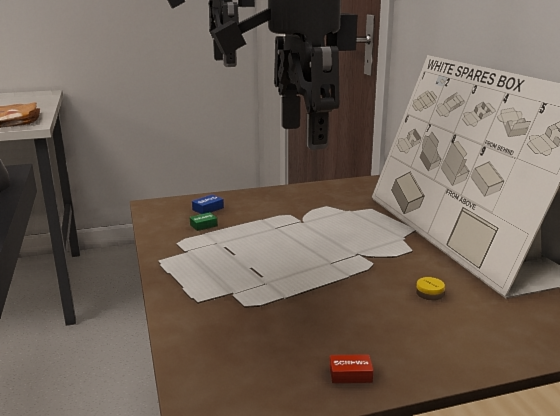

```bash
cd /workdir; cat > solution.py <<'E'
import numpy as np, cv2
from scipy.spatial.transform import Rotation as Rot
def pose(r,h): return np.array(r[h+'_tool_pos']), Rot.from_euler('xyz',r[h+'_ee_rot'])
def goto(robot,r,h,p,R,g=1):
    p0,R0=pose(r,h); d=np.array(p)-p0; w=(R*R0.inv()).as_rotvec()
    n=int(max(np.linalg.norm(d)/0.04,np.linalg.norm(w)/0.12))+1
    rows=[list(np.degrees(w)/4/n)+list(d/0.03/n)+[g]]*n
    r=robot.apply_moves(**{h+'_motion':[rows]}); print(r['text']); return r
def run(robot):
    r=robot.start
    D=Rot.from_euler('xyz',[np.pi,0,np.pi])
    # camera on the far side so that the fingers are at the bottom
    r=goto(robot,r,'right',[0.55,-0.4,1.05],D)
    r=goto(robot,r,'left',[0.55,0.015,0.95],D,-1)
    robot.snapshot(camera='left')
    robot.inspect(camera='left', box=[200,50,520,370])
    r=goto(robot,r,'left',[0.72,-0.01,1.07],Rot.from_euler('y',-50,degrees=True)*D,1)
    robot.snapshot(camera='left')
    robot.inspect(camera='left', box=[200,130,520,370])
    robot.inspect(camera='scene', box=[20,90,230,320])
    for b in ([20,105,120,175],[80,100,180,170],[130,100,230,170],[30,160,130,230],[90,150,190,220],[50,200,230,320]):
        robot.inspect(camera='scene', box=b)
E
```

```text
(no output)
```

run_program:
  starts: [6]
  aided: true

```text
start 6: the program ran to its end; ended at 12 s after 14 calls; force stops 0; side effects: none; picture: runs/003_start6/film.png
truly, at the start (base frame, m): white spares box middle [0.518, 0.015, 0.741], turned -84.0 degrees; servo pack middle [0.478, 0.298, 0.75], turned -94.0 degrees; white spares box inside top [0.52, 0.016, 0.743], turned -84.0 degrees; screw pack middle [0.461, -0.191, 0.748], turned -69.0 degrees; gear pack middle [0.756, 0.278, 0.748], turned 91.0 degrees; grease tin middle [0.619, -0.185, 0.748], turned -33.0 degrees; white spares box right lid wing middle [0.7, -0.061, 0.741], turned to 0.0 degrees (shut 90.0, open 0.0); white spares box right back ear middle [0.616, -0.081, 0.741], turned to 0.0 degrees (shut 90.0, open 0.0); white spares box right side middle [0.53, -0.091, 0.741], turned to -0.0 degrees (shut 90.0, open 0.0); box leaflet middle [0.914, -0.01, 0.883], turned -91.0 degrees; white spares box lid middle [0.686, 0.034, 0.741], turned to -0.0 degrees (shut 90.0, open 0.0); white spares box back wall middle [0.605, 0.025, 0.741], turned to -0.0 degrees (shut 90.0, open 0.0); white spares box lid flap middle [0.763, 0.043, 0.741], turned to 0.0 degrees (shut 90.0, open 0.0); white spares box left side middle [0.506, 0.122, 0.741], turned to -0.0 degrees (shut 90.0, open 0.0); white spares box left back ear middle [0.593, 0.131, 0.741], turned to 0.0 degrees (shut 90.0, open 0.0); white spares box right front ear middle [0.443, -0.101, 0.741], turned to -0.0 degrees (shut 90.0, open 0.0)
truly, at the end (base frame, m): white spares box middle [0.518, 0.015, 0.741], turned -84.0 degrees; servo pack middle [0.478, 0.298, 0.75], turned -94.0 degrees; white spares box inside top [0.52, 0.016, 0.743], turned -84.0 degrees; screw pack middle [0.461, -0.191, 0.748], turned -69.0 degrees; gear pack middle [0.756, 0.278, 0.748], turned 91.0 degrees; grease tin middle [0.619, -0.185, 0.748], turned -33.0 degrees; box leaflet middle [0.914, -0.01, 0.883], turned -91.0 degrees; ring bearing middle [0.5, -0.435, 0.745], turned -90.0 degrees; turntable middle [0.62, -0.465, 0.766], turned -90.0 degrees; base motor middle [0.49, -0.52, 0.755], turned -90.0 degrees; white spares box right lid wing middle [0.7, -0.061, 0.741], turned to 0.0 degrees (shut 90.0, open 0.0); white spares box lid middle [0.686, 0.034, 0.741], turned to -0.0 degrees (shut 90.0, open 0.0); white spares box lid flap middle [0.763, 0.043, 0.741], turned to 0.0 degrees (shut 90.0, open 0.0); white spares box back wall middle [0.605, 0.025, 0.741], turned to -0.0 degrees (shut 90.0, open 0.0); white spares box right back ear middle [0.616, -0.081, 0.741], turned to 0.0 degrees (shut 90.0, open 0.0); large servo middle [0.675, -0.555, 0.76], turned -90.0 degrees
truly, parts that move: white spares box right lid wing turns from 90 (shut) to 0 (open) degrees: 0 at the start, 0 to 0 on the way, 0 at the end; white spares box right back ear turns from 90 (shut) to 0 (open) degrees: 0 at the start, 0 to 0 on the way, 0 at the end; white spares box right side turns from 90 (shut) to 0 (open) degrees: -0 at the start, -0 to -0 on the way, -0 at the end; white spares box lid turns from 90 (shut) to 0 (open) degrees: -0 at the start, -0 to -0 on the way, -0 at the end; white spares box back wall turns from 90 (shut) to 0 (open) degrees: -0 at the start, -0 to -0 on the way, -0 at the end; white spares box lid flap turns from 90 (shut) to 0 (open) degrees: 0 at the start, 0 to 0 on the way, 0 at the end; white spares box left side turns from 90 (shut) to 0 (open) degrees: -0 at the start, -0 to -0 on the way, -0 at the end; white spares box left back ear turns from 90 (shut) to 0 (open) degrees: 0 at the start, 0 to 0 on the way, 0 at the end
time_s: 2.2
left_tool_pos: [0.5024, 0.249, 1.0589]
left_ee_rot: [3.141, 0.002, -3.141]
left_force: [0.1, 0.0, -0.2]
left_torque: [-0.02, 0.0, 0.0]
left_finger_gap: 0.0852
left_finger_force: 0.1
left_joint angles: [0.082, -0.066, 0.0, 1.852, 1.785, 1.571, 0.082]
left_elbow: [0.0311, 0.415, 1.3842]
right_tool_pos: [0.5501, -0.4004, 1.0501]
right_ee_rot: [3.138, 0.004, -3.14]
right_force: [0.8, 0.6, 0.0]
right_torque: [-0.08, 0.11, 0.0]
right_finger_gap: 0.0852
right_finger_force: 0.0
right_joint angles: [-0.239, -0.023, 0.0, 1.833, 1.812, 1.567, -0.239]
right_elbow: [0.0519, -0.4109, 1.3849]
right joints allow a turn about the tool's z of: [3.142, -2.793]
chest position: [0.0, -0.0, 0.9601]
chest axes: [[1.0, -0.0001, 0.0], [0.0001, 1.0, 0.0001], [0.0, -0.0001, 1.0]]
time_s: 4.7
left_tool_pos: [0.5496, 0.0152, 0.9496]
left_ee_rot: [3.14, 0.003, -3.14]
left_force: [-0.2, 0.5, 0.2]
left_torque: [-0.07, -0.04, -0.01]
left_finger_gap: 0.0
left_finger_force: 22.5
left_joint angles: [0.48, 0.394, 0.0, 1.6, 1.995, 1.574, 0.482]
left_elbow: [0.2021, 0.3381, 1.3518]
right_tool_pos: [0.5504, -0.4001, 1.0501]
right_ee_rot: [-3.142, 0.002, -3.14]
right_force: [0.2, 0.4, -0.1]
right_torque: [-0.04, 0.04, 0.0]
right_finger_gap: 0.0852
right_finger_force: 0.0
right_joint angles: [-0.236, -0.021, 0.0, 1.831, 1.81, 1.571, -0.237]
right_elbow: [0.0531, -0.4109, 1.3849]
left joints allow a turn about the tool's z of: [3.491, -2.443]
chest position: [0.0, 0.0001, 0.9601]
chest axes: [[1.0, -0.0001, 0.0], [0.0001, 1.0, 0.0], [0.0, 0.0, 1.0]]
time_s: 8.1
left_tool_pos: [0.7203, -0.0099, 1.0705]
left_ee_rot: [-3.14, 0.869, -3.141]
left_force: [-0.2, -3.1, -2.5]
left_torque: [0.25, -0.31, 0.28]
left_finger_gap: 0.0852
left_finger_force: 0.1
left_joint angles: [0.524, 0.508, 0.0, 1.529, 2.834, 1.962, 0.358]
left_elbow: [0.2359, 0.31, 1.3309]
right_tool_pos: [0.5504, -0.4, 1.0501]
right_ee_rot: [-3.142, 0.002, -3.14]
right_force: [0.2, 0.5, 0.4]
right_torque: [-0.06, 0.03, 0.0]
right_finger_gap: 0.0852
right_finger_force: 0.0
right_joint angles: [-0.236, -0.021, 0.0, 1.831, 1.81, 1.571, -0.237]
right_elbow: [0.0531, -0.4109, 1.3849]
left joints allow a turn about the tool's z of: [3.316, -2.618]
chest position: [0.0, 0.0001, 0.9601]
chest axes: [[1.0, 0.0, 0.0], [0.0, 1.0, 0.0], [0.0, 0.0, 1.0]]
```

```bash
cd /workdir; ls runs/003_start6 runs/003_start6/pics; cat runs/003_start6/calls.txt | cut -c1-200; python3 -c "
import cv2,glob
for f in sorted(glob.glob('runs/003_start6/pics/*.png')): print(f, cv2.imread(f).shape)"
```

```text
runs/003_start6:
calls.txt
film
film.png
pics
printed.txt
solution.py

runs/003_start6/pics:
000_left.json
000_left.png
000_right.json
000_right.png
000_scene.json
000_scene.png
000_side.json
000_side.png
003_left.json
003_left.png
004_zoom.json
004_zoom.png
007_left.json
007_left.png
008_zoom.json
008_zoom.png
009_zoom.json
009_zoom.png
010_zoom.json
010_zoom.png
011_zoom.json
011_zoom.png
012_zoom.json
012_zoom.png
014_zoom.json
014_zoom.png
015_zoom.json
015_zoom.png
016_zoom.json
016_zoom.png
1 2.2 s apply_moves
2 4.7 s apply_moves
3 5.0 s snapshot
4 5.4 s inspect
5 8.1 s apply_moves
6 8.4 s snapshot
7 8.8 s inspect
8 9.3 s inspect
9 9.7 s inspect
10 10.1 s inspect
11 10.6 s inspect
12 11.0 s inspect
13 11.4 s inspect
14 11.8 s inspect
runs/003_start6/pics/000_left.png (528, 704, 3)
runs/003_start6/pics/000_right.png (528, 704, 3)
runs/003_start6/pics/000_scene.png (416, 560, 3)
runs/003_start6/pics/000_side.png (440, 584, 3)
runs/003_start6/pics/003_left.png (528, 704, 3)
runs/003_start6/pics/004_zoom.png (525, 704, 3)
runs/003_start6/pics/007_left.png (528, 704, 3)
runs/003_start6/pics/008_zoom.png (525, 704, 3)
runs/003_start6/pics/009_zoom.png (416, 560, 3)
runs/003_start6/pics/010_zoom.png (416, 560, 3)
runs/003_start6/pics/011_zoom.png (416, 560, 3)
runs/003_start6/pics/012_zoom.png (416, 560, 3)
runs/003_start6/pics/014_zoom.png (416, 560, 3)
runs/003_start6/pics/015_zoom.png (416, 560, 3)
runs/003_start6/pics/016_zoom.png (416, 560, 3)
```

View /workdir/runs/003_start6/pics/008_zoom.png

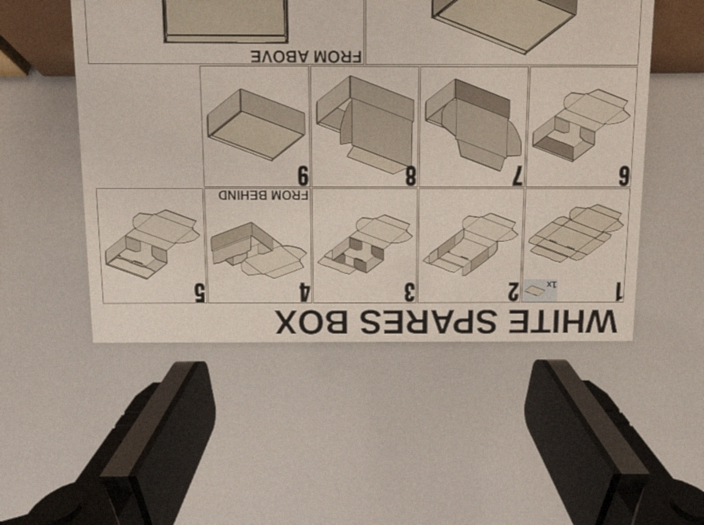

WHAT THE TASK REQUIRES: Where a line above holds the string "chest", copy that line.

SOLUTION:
chest position: [0.0, -0.0, 0.9601]
chest axes: [[1.0, -0.0001, 0.0], [0.0001, 1.0, 0.0001], [0.0, -0.0001, 1.0]]
chest position: [0.0, 0.0001, 0.9601]
chest axes: [[1.0, -0.0001, 0.0], [0.0001, 1.0, 0.0], [0.0, 0.0, 1.0]]
chest position: [0.0, 0.0001, 0.9601]
chest axes: [[1.0, 0.0, 0.0], [0.0, 1.0, 0.0], [0.0, 0.0, 1.0]]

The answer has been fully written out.